Yagoda was Stalin’s eyes and ears. He installed very concealed bugs in the apartments and villas of almost every Politburo member and People’s Commissar, and reported the information he heard to Stalin in a timely and confidential manner. This was the reason why Stalin knew everything about his “close comrades” and even knew what they had accidentally revealed to their wives, children, brothers or friends. All this saved Stalin’s dictatorship from many mishaps.
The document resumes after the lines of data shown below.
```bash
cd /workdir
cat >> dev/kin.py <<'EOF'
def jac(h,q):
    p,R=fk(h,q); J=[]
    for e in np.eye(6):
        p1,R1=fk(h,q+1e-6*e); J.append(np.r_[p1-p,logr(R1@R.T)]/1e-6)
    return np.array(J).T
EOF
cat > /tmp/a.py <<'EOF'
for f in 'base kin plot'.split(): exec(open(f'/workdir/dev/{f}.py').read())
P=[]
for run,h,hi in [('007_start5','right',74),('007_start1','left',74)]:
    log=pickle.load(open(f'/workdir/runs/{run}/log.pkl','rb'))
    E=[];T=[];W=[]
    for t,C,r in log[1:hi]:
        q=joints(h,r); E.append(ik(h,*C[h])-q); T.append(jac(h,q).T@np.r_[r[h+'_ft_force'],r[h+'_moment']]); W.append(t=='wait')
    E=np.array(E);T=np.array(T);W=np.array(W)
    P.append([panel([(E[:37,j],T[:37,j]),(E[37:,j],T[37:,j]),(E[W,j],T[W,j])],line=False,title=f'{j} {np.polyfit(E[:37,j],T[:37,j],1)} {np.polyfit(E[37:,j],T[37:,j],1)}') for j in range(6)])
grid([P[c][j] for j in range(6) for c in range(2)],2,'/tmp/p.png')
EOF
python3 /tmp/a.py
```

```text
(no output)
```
Stalin, by the way, was “jealous” and was especially jealous of the establishment of personal relationships between his close friends or between members of the Politburo. If these people often met in groups of three or two in their free Time, Yagoda had to “keep his ears open” and report the situation to Stalin. Stalin believed that people who had personal friends always trusted each other, and this trust was likely to lead to the emergence of groups or factions opposed to him. Whenever this happened, Stalin always tried to sow discord among these newly established personal friends, and if this did not work and was detected, they were separated: one or two of them were transferred out of Moscow, or other “organizational measures” were taken.